[proofplan] We convert the estimator into a binary test between the two product laws $Q_0=P_0^{\otimes n}$ and $Q_1=P_1^{\otimes n}$ by selecting the closer of the two target values. The separation assumption forces the estimation error to be at least $s$ whenever this induced test chooses the wrong alternative. We then prove the elementary two-point testing inequality that the sum of the two error probabilities is at least $1-\operatorname{TV}(Q_0,Q_1)$, and finally pass from the average of the two endpoint risks to the supremum risk over $\mathcal P$. [/proofplan]

[step:Introduce endpoint notation and reduce the supremum risk to the two endpoint risks] Define the two target points $\theta_0,\theta_1\in\Psi$ by \begin{align*} \theta_i:=\psi(P_i), \qquad i\in\{0,1\}. \end{align*} Define the endpoint risks $R_i\in[0,\infty]$ of the estimator $\hat\psi_n$ by \begin{align*} R_i:=\int_{\mathcal X^n} d(\hat\psi_n(x),\theta_i)\,dQ_i(x), \qquad i\in\{0,1\}. \end{align*} Since $P_0,P_1\in\mathcal P$, the supremum risk dominates the larger endpoint risk: \begin{align*} \sup_{P\in\mathcal P}\mathbb E_{P^{\otimes n}}\!\left[d(\hat\psi_n,\psi(P))\right] \ge \max\{R_0,R_1\}. \end{align*} The maximum dominates the arithmetic mean, so \begin{align*} \sup_{P\in\mathcal P}\mathbb E_{P^{\otimes n}}\!\left[d(\hat\psi_n,\psi(P))\right] \ge \frac{R_0+R_1}{2}. \end{align*} [/step]

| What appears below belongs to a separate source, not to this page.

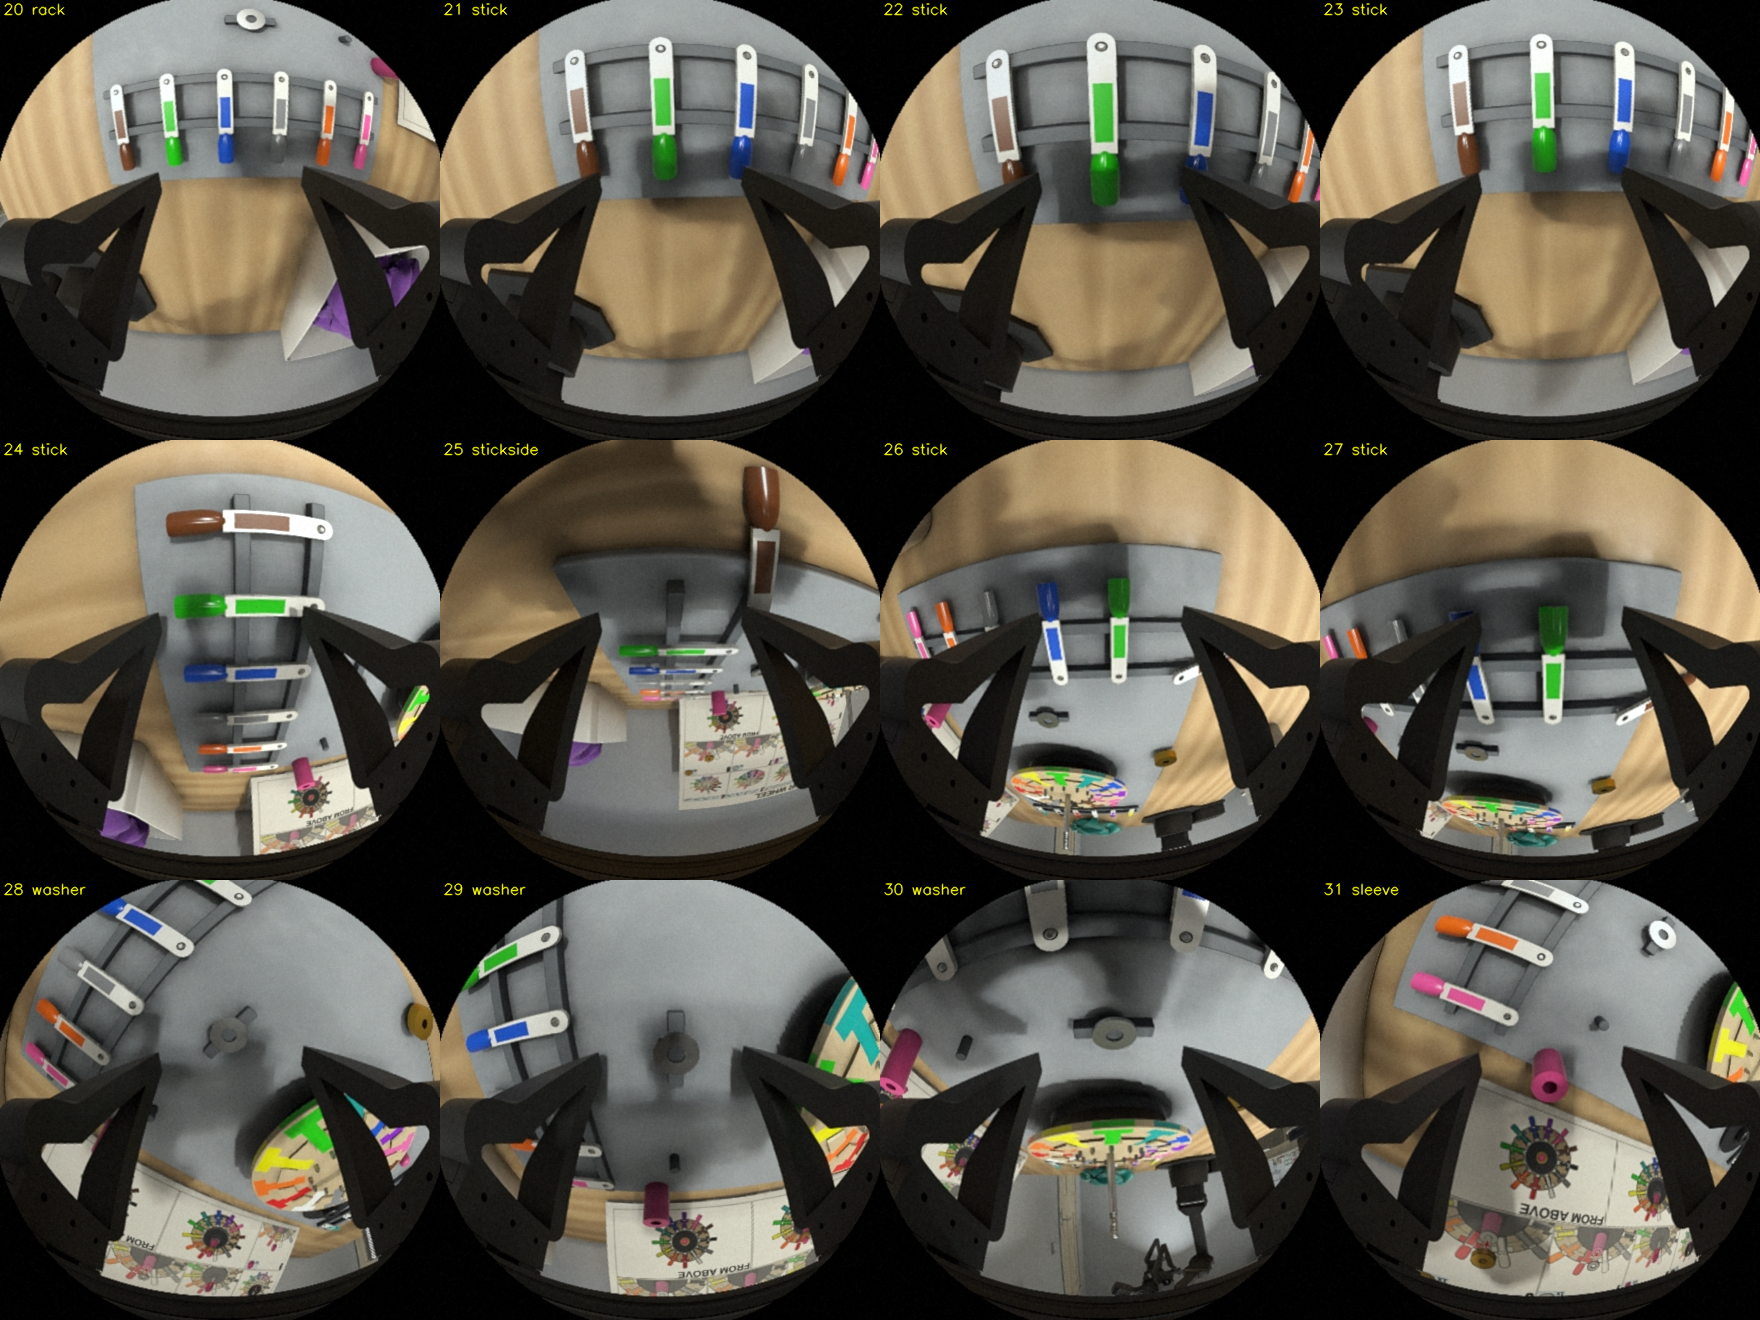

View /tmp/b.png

[step:Build the closest-target test induced by the estimator]Since $\hat\psi_n:\mathcal X^n\to\Psi$ is an estimator, it is $\mathcal A^{\otimes n}$-to-Borel measurable. The maps $y\mapsto d(y,\theta_0)$ and $y\mapsto d(y,\theta_1)$ from $\Psi$ to $\mathbb R$ are continuous because $d$ is a metric, so the set \begin{align*} A_0:=\{x\in\mathcal X^n: d(\hat\psi_n(x),\theta_0)\le d(\hat\psi_n(x),\theta_1)\} \end{align*} belongs to $\mathcal A^{\otimes n}$. Define \begin{align*} A_1:=\mathcal X^n\setminus A_0. \end{align*} Then $A_1\in\mathcal A^{\otimes n}$ as well. Define the induced test $\varphi:\mathcal X^n\to\{0,1\}$ by setting $\varphi(x)=0$ for $x\in A_0$ and $\varphi(x)=1$ for $x\in A_1$. The test $\varphi$ selects the target value closer to $\hat\psi_n(x)$, with ties assigned to $0$. On $A_1$, we have $d(\hat\psi_n(x),\theta_1)<d(\hat\psi_n(x),\theta_0)$. By the separation assumption, \begin{align*} 2s\le d(\theta_0,\theta_1). \end{align*} By the triangle inequality and the defining inequality of $A_1$, \begin{align*} d(\theta_0,\theta_1)\le d(\theta_0,\hat\psi_n(x))+d(\hat\psi_n(x),\theta_1)<2d(\theta_0,\hat\psi_n(x)). \end{align*} Thus $d(\hat\psi_n(x),\theta_0)>s$ for every $x\in A_1$. Therefore \begin{align*} R_0 =\int_{\mathcal X^n} d(\hat\psi_n(x),\theta_0)\,dQ_0(x) \ge s\,Q_0(A_1). \end{align*} On $A_0$, the definition of $A_0$ gives $d(\hat\psi_n(x),\theta_0)\le d(\hat\psi_n(x),\theta_1)$. Again, the separation assumption gives \begin{align*} 2s\le d(\theta_0,\theta_1). \end{align*} The triangle inequality and the defining inequality of $A_0$ give \begin{align*} d(\theta_0,\theta_1)\le d(\theta_0,\hat\psi_n(x))+d(\hat\psi_n(x),\theta_1)\le 2d(\hat\psi_n(x),\theta_1). \end{align*} Thus $d(\hat\psi_n(x),\theta_1)\ge s$ for every $x\in A_0$. Hence \begin{align*} R_1 =\int_{\mathcal X^n} d(\hat\psi_n(x),\theta_1)\,dQ_1(x) \ge s\,Q_1(A_0). \end{align*} Combining the two endpoint bounds gives \begin{align*} R_0+R_1\ge s\bigl(Q_0(A_1)+Q_1(A_0)\bigr). \end{align*}[/step]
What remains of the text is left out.